At the same time, they were having to find extra money to cover staff absences and pay for additional cleaning products and PPE.
The latest Department for Education Survey of Childcare and Early Years Providers and Coronavirus (SCEYP COVID) reveals that providers received less than expected in parent-paid fees, with group-based providers being the hardest hit.
During the time of the survey, 27 November-20 December 2020 (described as wave 3), group-based providers (GBPS) who responded reported losing an average of £1,176 a week in fees. They were also the provider were more likely to report a reduction in the number of operating hours.
On average, school-based providers lost £401 a week and childminders £230 a week in parental fees.
A total of 2,964 providers (293 SBPS, 1,147 GBPS, 1,524 childminders) responded to the wave 3 survey, carried out by NatCen Social Research and Frontier Economics. The statistics have been weighted to provide a snapshot representative of all providers in England.
This survey is the third in a series (Wave 3).
Opening hours
The figures show that there was a slight drop in number of group-based providers open for more than eight hours per day between wave 2 and 3. At wave 2, 42 per cent were open for more than eight hours per day compared to 37 per cent at wave 3.
The most common reason for reduced operating hours was a lack of demand from parents.
Childminders (CMS) were more likely to have increased parental choice or flexibility in hours, with 31 per cent doing so, while 13 per cent of open SBPs and 18 per cent of GBPs decreased choice and flexibility in hours.
Across all types of provider, fewer children, including under and over the age of two, attended settings than what was expected during wave 3.
Despite this, providers were slightly more confident about their financial sustainability for another year or longer than they were during wave 2 of the pandemic (25 September – 18 October 2020), with a total of 47 per cent of GBPs and 56 per cent of CMS feeling ‘reasonably confident’.
Closures
Of all the providers, childminders were more likely to report closing temporarily or permanently this wave compared to the previous one. One reason given was a lack of demand from parents.
Just 4 per cent of GBPs reported being temporarily or permanently closed between November and December 2020. The most common reason was that it was no longer financially sustainable to open.
Staffing
According to the statistics, three-quarters of nurseries increased their use of supply staff or the hours of their existing employees to cover staff absences during wave 3 of the pandemic.
A total of 41 per cent of open school-based providers increased the use of agency or supply staff between 27 November and 20 December 2020, while 35 per cent of group-based providers (GBPS) increased the hours of permanent staff.

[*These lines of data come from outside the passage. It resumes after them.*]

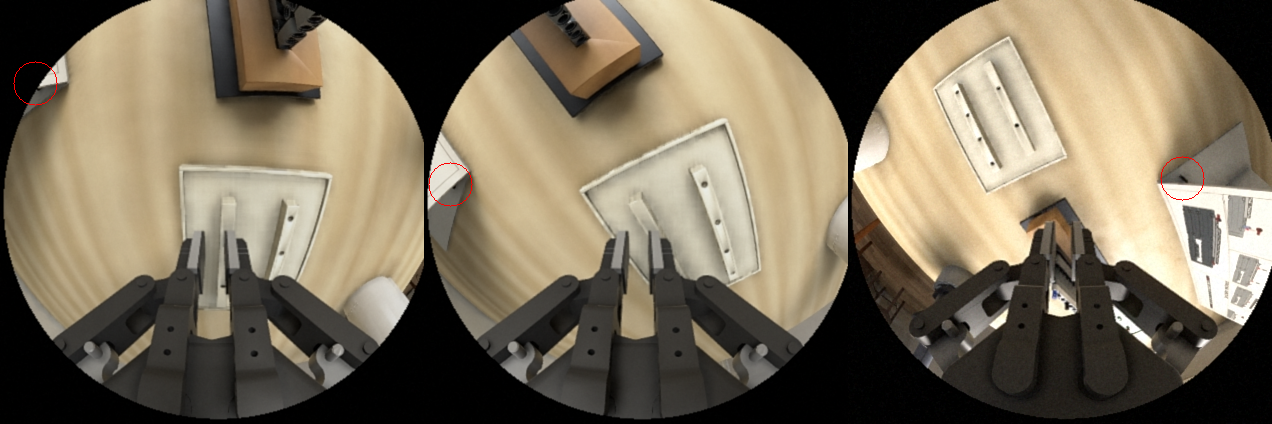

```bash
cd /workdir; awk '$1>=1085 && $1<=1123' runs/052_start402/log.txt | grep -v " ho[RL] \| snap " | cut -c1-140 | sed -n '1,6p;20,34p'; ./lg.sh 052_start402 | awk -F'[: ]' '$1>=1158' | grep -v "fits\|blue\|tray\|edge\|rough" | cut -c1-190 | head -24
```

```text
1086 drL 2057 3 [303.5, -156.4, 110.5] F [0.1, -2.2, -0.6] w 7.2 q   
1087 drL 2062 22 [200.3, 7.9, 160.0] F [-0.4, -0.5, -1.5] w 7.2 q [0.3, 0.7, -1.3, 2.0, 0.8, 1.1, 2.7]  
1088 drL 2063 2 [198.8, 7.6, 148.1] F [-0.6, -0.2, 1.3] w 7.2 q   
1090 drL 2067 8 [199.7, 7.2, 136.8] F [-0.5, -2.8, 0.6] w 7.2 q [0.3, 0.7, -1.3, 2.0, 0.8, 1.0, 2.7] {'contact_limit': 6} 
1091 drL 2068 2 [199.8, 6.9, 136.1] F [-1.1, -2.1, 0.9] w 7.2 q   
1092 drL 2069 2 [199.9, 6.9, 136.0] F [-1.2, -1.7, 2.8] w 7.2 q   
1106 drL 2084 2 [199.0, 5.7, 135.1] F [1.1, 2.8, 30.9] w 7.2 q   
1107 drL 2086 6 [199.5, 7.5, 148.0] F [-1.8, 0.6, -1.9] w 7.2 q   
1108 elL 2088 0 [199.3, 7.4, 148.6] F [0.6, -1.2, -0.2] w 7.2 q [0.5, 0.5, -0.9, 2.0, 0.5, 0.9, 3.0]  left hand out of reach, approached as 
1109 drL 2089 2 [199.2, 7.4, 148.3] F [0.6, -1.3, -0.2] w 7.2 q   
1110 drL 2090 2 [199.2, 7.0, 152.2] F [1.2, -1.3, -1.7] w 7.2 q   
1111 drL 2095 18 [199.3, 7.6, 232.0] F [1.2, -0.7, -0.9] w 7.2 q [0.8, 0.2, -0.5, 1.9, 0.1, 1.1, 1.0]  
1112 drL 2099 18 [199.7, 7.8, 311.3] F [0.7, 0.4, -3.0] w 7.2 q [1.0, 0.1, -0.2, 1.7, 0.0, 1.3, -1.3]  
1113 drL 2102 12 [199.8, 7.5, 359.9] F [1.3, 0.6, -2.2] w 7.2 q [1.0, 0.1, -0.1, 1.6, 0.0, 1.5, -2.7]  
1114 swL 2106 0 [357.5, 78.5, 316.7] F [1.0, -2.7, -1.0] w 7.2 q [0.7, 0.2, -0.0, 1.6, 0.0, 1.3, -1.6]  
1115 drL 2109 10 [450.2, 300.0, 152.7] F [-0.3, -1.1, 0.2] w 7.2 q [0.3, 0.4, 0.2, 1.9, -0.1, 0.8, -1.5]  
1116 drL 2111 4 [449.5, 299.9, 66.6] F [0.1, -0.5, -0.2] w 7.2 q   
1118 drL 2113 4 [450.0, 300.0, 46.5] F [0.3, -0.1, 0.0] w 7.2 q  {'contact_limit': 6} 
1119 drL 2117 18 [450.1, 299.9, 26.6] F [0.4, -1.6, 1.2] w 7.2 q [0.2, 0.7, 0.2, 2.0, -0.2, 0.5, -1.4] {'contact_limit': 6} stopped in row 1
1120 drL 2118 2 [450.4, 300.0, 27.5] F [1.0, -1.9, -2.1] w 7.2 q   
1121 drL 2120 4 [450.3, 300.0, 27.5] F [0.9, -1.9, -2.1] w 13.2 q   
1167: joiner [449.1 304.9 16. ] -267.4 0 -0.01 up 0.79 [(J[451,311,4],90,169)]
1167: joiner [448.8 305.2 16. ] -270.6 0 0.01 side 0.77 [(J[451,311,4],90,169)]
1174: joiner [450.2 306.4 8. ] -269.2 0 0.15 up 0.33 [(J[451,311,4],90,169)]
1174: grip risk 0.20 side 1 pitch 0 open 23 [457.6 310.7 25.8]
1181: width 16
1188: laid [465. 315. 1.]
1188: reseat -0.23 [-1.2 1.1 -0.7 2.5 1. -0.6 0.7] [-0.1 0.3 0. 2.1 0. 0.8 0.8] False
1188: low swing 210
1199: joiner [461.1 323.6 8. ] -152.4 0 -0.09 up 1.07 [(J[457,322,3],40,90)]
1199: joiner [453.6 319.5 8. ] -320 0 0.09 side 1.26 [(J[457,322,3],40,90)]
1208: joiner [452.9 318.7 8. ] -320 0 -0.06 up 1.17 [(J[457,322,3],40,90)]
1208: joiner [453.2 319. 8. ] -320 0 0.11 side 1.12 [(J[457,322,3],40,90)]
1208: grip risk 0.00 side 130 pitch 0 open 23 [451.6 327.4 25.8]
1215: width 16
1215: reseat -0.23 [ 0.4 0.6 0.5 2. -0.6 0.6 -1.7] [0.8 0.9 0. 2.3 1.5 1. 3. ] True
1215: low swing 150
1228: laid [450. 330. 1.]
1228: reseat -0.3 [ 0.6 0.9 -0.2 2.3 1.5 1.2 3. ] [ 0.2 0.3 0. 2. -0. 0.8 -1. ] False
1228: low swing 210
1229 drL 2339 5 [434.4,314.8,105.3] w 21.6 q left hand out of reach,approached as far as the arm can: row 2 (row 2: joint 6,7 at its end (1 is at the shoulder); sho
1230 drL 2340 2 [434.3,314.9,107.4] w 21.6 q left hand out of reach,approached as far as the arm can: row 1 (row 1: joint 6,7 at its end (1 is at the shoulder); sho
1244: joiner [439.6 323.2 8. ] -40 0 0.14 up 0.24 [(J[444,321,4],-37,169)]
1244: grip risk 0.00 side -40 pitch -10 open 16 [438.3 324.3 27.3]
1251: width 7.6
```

Open SBPs and GBPs reported that their highest additional weekly cost was for staff to cover absences, with mean weekly costs of £311 and £104 respectively.
During the time of the survey, more than 30 per cent of open GBPs and 29 per cent of SBPs had one–to-four members of staff absent due to COVID-19.
A total of 13 per cent of SBPS had five or more staff members off due to the virus, compared to 3 per cent of open GBPS.
Group-based providers were more likely to have made use of the Coronavirus Retention Scheme during wave 3 with 74 per cent furloughing staff, compared to 11 per cent of school-based providers.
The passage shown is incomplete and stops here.